Johnson & Johnson, already under fire for a massive recall of children’s medicine issued in April by its McNeil Consumer Healthcare Unit, is now facing another investigation. This one involves an alleged “phantom recall” of some Motrin tablets that occurred in 2008.

Last week, the House Oversight and Government Reform Committee conducted a hearing into the children’s medicine recall, which led to the revelation of Motrin incident. Documents released by the Committee showed that McNeil hired contractors to buy Motrin IB caplets under orders not to mention the term “recall” after learning in November 2008 that the drugs were not dissolving properly. A memo titled “Motrin Purchase Project” instructed the contractors to “on your schedule to locate and purchase” all of the Motrin eight-count packages. The document further instructed them to “‘act’ like a regular customer in making these purchases.”

Neither the public nor the U.S. Food & Drug Administration (FDA) was informed of the action. Once the FDA inadvertently learned of the Motrin project, McNeil recalled 88,000 packages of the drug in July 2009.

Now the House Committee wants to know more about that incident. In a letter dated May 28 and released yesterday, the Committee chair Edolphus Towns, D-NY, asked Johnson & Johnson to provide a “detailed description” about the hiring of outside contractors or employees used to remove products from stores. It also requests all records relating to the 2008 Motrin incident, as well as the names of the contractors used in the Motrin purchase effort.

Johnson & Johnson has been under scrutiny since April, when its McNeil Consumer Healthcare unit recalled more than 40 varieties of Tylenol Infant Drops, Children’s Tylenol Suspensions, Children’s Tylenol Plus Suspensions, Motrin Infant Drops, Children’s Motrin Suspensions, Children’s Zyrtec Liquid in Bottles, and Children’s Benadryl Allergy Liquid.

The recall was the largest involving children’s medicines in the history of the FDA, and involved 70 percent of the market for over-the-counter pediatric liquid medicines.
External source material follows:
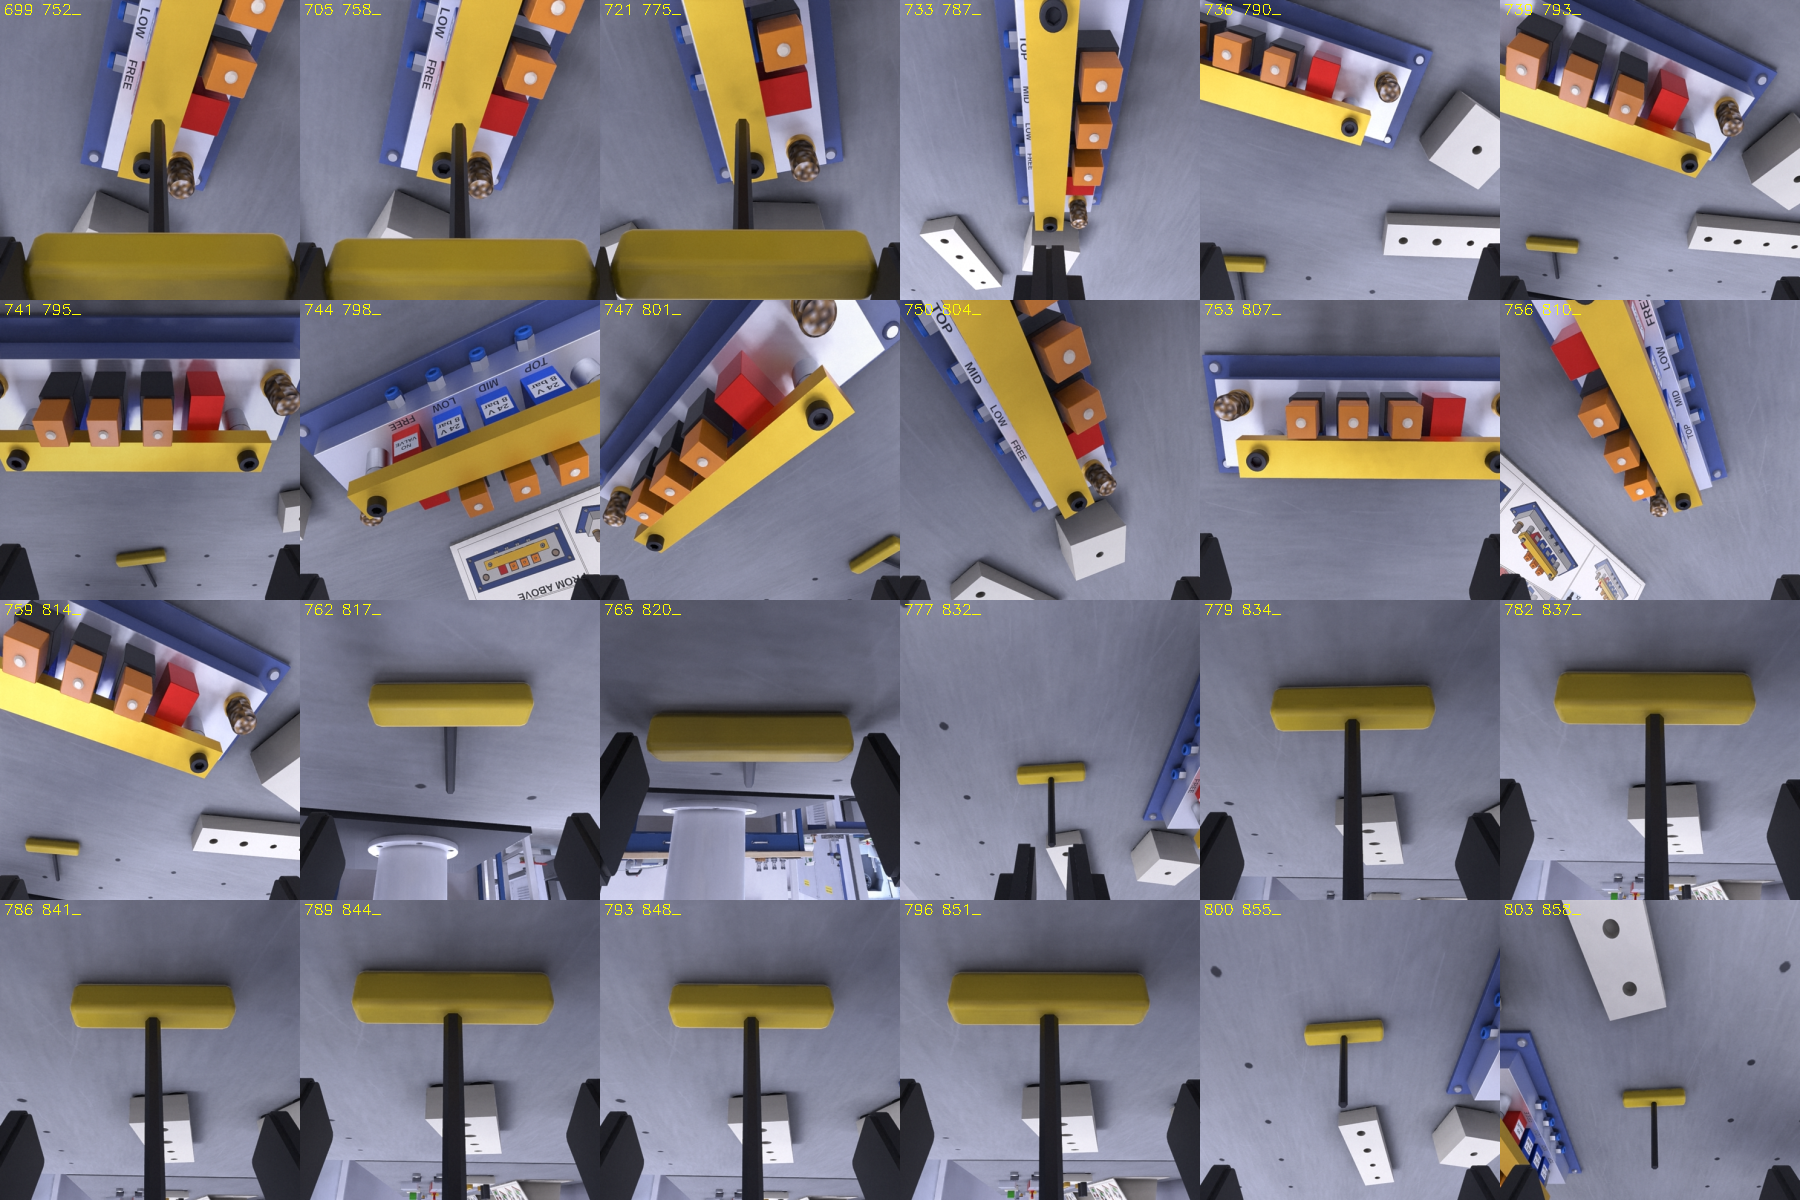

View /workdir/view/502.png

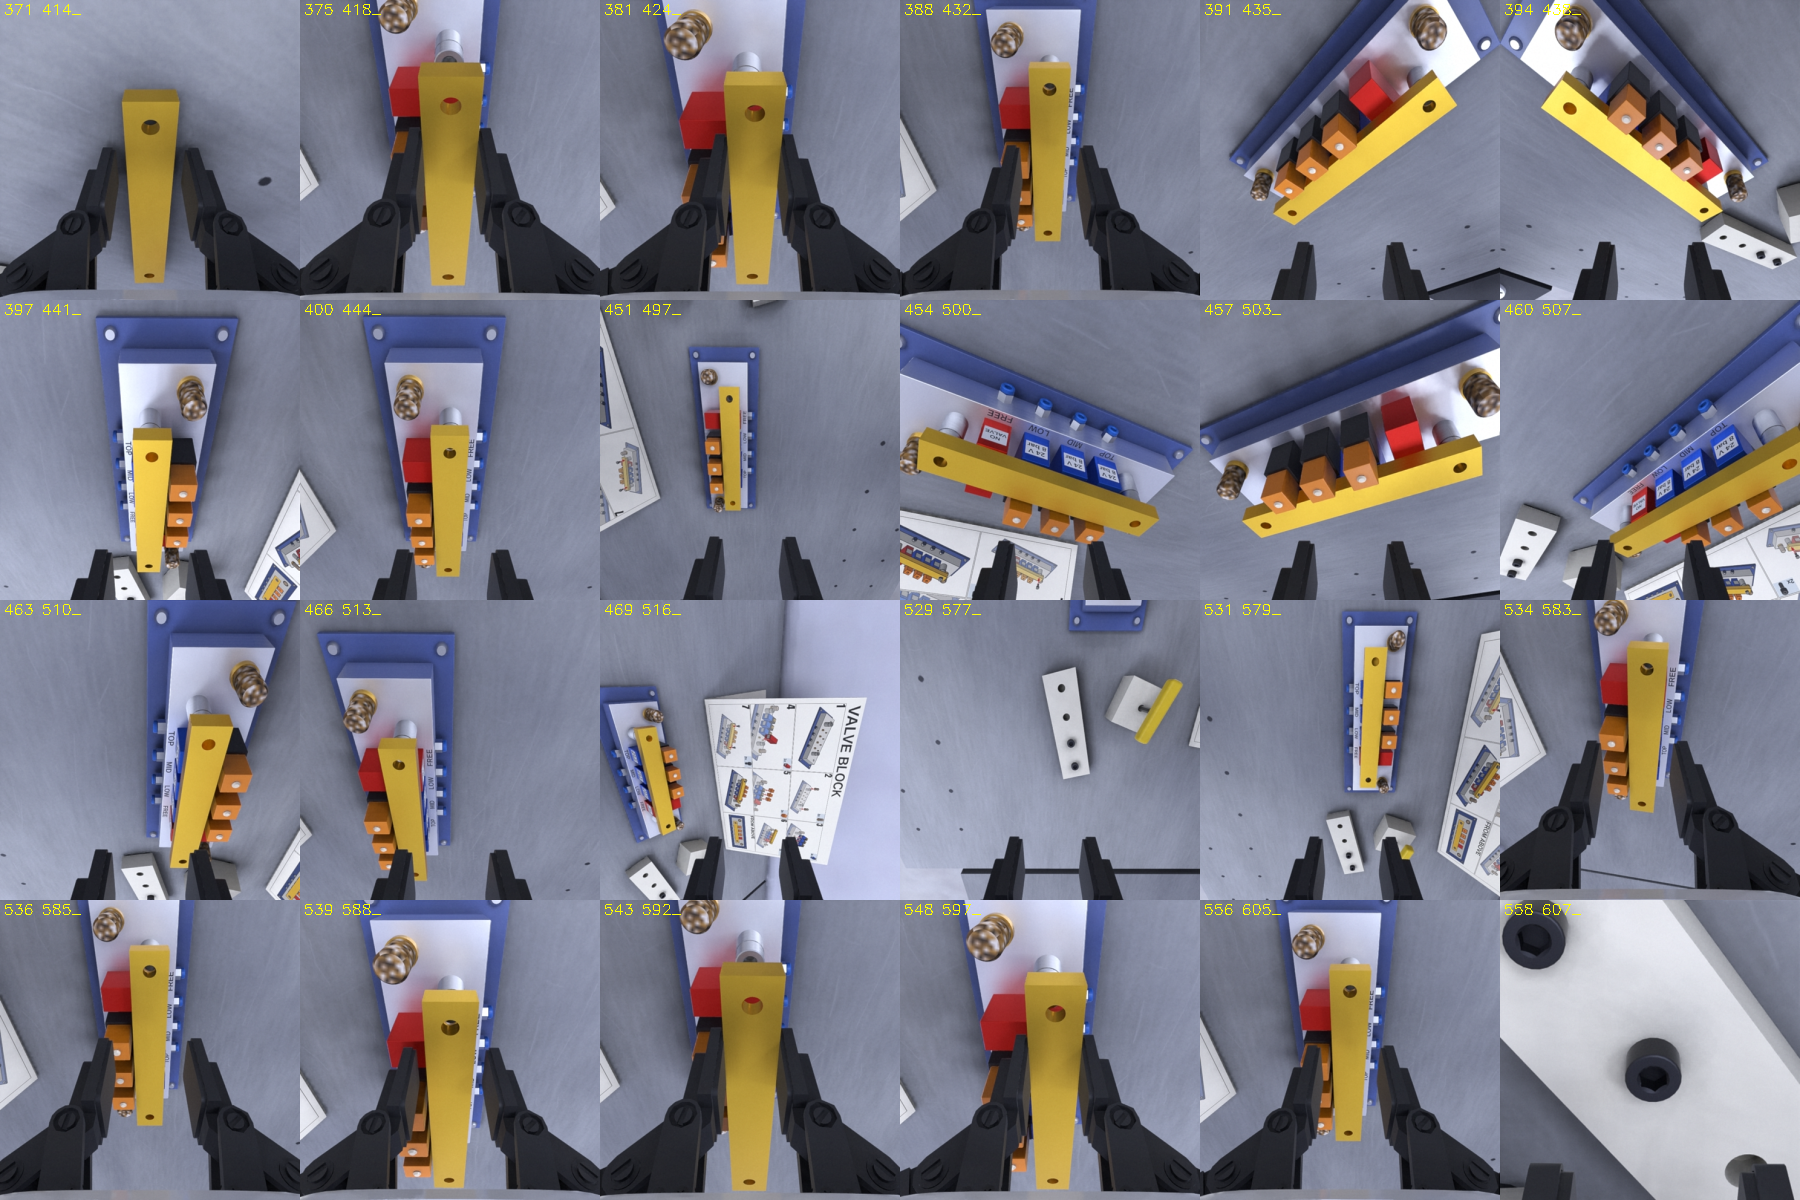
A memo prepared by Congressional staffers that was released last week revealed that between January 2008 and April 2010, the FDA received 775 reports of adverse events – including 30 deaths – involving the recalled drugs. After the recall, the agency received several hundred more complaints, including seven deaths, the memo said.

The FDA is still investigating some of the adverse event reports to determine if the events were related to a child taking one of the recalled medicines.